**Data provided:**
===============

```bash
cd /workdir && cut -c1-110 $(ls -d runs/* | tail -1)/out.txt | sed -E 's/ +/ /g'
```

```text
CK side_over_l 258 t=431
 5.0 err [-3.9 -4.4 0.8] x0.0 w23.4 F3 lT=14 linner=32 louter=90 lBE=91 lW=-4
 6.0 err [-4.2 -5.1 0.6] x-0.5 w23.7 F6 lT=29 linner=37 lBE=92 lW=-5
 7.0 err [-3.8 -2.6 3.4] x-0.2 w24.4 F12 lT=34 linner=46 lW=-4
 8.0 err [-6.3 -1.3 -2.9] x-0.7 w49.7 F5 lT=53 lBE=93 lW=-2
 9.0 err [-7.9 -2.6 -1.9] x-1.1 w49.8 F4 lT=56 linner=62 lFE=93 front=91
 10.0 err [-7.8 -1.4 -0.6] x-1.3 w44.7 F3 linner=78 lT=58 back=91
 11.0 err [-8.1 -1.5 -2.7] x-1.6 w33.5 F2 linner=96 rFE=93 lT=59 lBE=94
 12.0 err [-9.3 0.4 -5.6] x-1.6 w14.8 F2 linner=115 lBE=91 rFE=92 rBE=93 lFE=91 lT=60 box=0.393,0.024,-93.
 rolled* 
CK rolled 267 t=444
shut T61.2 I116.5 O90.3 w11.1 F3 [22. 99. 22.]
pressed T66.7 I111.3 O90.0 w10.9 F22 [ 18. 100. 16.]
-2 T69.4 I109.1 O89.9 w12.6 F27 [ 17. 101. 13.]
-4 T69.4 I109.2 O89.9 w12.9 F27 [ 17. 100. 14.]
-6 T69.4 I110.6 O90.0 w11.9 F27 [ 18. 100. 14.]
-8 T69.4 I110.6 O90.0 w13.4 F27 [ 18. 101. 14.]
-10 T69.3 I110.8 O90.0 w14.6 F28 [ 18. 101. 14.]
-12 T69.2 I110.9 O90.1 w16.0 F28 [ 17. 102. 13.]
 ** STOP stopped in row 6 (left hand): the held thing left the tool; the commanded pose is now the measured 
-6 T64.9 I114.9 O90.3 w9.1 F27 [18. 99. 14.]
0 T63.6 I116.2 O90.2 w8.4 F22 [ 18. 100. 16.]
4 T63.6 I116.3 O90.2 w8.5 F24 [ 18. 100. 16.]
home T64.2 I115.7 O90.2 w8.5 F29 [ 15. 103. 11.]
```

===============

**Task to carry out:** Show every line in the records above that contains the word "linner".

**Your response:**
 5.0 err [-3.9 -4.4 0.8] x0.0 w23.4 F3 lT=14 linner=32 louter=90 lBE=91 lW=-4
 6.0 err [-4.2 -5.1 0.6] x-0.5 w23.7 F6 lT=29 linner=37 lBE=92 lW=-5
 7.0 err [-3.8 -2.6 3.4] x-0.2 w24.4 F12 lT=34 linner=46 lW=-4
 9.0 err [-7.9 -2.6 -1.9] x-1.1 w49.8 F4 lT=56 linner=62 lFE=93 front=91
 10.0 err [-7.8 -1.4 -0.6] x-1.3 w44.7 F3 linner=78 lT=58 back=91
 11.0 err [-8.1 -1.5 -2.7] x-1.6 w33.5 F2 linner=96 rFE=93 lT=59 lBE=94
 12.0 err [-9.3 0.4 -5.6] x-1.6 w14.8 F2 linner=115 lBE=91 rFE=92 rBE=93 lFE=91 lT=60 box=0.393,0.024,-93.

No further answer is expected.